Jamie and Beth have hated one another from the get go, but between season 1 and season 2, it goes from ‘every sibling in this family somewhat hates the other one but they’re still kind of okay to one another’ to there’s a very intense hatred that wasn’t there before between these two specifically. 
There’s a few scenes where you can make a guess - Beth as a child is blamed for their mother’s death (by her mom herself) when Beth’s horse spooks into their mom’s and the horse crushes her. Okay, maybe that’s why Jamie doesn’t like Beth, and Beth just hates everyone because that’s pretty traumatic. Nope - you get another flashback where their mom is still alive on a Christmas when they’re all pretty young and you find out Beth has always been dramatic, and Jamie is complaining that they should just start opening presents without her because it will be New Year’s before she comes down. Okay, so they’ve always had issues. Some siblings are like that, I get it, fine. One girl, middle child, in a family of all cowboys and she also hates horses? Makes sense - drama is the only way for her to get attention. 
And then comes The Real Issue - some time after their mom dies,I assume Beth is 16 or 15 and Jamie is two years older and about to leave for college, his birthday is in December - so 17 ish.
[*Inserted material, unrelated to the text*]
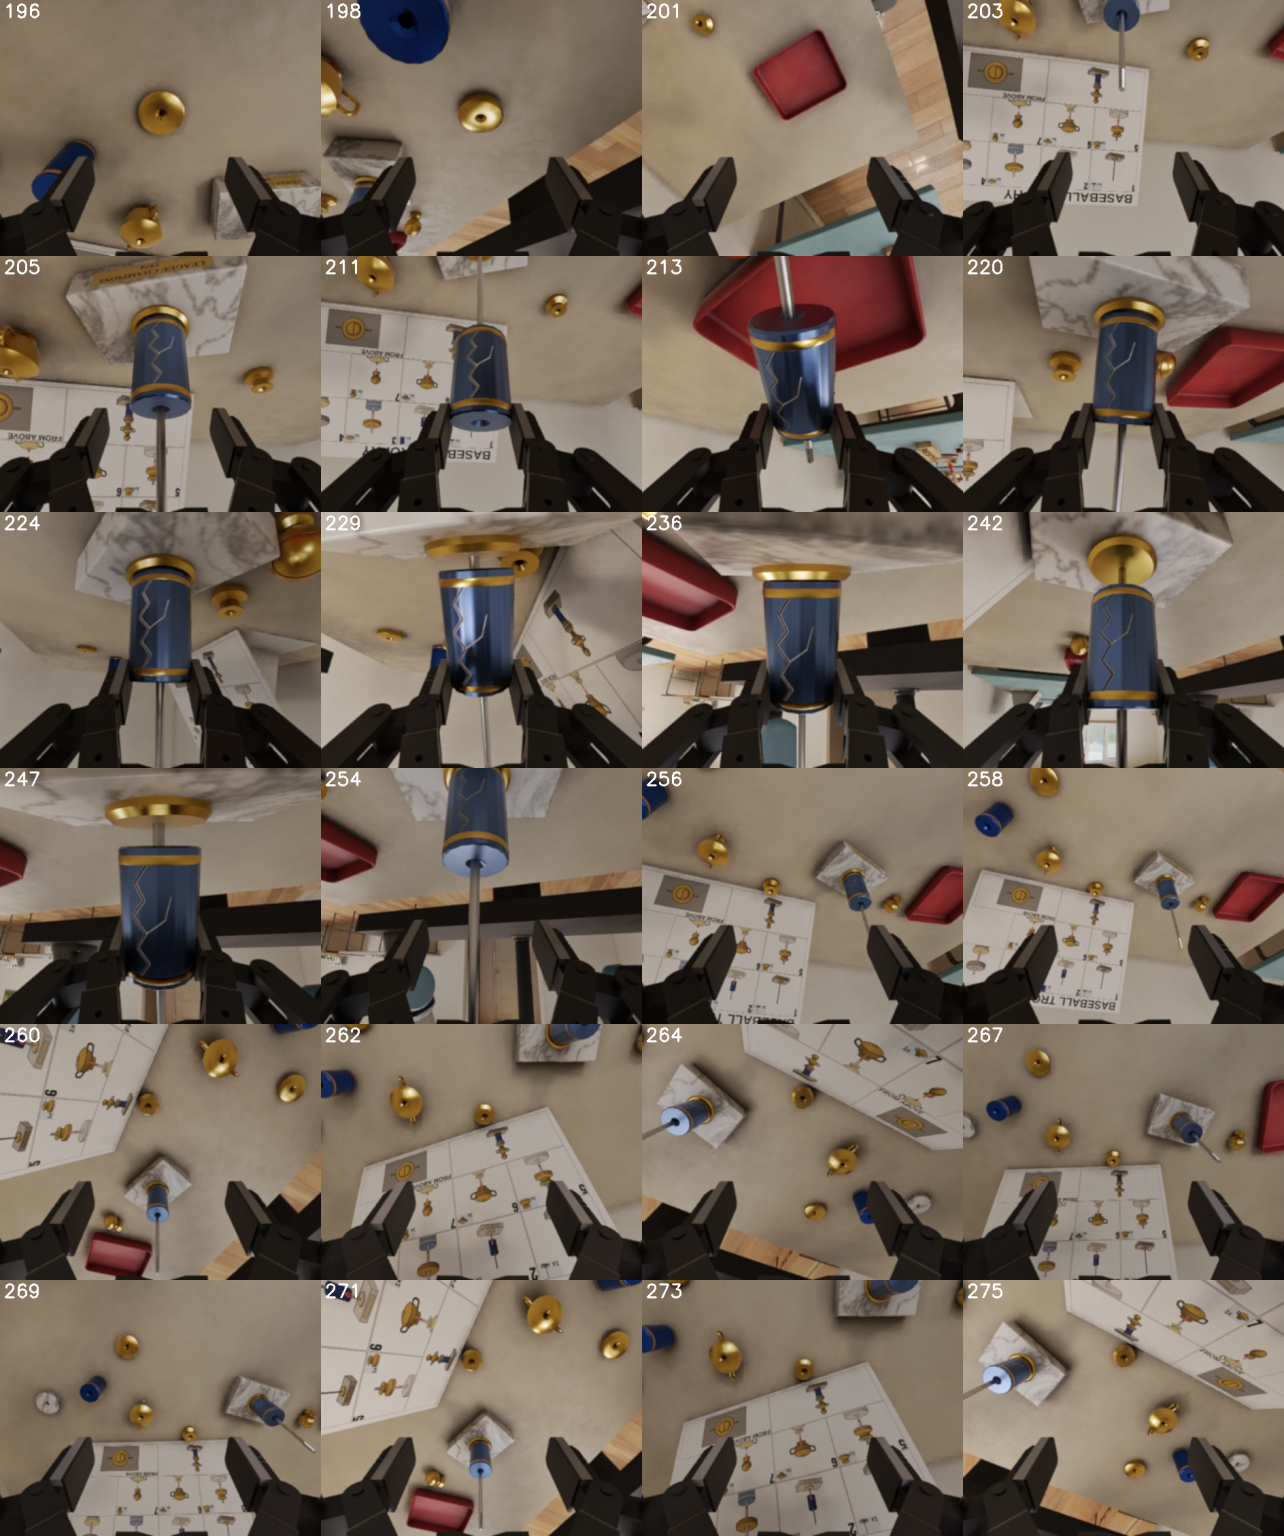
She’s been knocking boots with the other teenage ranch hand (who becomes the love of her life later on) and she winds up pregnant. Rather than go to her father, her older brother, or even the guy she’s been having sex with, she goes to the brother that she doesn’t particularly like, and asks him to take her to a clinic for an abortion. Their family is 6 generation famous - everyone knows this family, their business, etc. John Dutton runs this valley through fear and violence. They founded the town. So they can’t go to a Planned Parenthood, even several towns over, because people will still know and report back to John. So they go to the next door Reservation where Jamie shows his ID while his sister waits in the truck, and the nurse at the desk informs them that a stipulation in getting an abortion there is you’re sterilized. Jamie seems to think about it for a minute, goes back out to the truck with his sister, and tells her it’s okay to come in. 
From then on, Beth absolutely despises Jamie for the rest of their lives because ‘he prevented her from ever having kids without telling her about it.’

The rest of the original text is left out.